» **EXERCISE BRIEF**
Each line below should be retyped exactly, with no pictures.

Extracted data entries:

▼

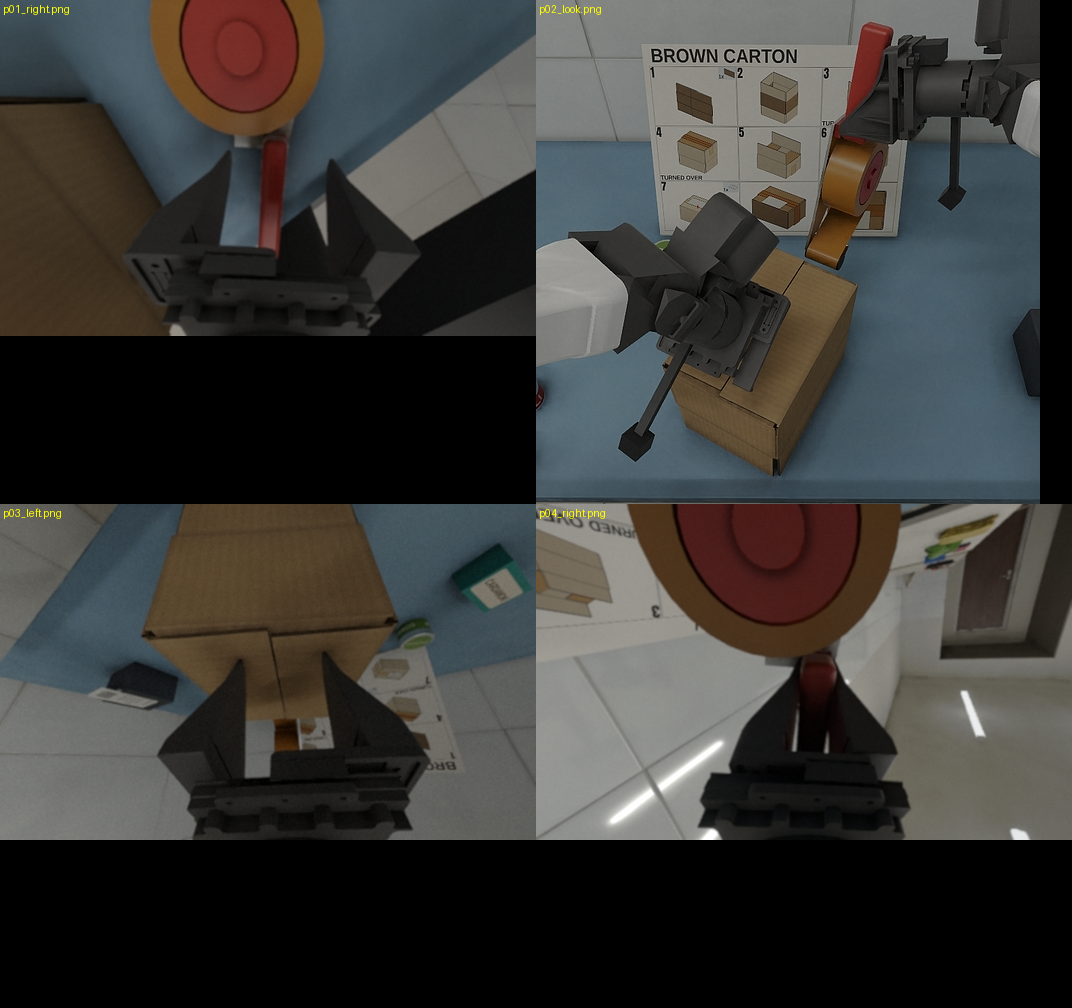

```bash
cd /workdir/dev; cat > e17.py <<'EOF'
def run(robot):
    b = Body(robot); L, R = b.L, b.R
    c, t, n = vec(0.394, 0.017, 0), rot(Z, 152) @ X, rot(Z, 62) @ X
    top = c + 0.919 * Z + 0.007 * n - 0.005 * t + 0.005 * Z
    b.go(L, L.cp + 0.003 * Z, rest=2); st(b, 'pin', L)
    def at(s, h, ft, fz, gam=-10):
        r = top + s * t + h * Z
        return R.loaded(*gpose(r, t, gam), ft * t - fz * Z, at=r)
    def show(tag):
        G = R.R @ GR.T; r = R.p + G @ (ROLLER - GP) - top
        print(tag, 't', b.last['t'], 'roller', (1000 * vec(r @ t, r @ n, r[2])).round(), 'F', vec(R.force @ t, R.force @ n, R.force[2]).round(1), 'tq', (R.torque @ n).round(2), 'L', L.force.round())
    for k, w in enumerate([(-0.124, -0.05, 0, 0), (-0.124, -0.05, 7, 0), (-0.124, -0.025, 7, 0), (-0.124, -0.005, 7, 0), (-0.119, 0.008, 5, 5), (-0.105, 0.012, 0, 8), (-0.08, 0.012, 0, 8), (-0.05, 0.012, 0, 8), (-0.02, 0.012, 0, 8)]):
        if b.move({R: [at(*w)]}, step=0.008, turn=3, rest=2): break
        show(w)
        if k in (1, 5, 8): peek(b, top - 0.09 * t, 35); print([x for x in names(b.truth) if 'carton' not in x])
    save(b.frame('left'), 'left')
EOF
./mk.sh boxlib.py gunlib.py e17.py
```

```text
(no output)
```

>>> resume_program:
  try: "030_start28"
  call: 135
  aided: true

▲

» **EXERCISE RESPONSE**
```bash
cd /workdir/dev; cat > e17.py <<'EOF'
def run(robot):
    b = Body(robot); L, R = b.L, b.R
    c, t, n = vec(0.394, 0.017, 0), rot(Z, 152) @ X, rot(Z, 62) @ X
    top = c + 0.919 * Z + 0.007 * n - 0.005 * t + 0.005 * Z
    b.go(L, L.cp + 0.003 * Z, rest=2); st(b, 'pin', L)
    def at(s, h, ft, fz, gam=-10):
        r = top + s * t + h * Z
        return R.loaded(*gpose(r, t, gam), ft * t - fz * Z, at=r)
    def show(tag):
        G = R.R @ GR.T; r = R.p + G @ (ROLLER - GP) - top
        print(tag, 't', b.last['t'], 'roller', (1000 * vec(r @ t, r @ n, r[2])).round(), 'F', vec(R.force @ t, R.force @ n, R.force[2]).round(1), 'tq', (R.torque @ n).round(2), 'L', L.force.round())
    for k, w in enumerate([(-0.124, -0.05, 0, 0), (-0.124, -0.05, 7, 0), (-0.124, -0.025, 7, 0), (-0.124, -0.005, 7, 0), (-0.119, 0.008, 5, 5), (-0.105, 0.012, 0, 8), (-0.08, 0.012, 0, 8), (-0.05, 0.012, 0, 8), (-0.02, 0.012, 0, 8)]):
        if b.move({R: [at(*w)]}, step=0.008, turn=3, rest=2): break
        show(w)
        if k in (1, 5, 8): peek(b, top - 0.09 * t, 35); print([x for x in names(b.truth) if 'carton' not in x])
    save(b.frame('left'), 'left')
EOF
./mk.sh boxlib.py gunlib.py e17.py
```

```text
(no output)
```

>>> resume_program:
  try: "030_start28"
  call: 135
  aided: true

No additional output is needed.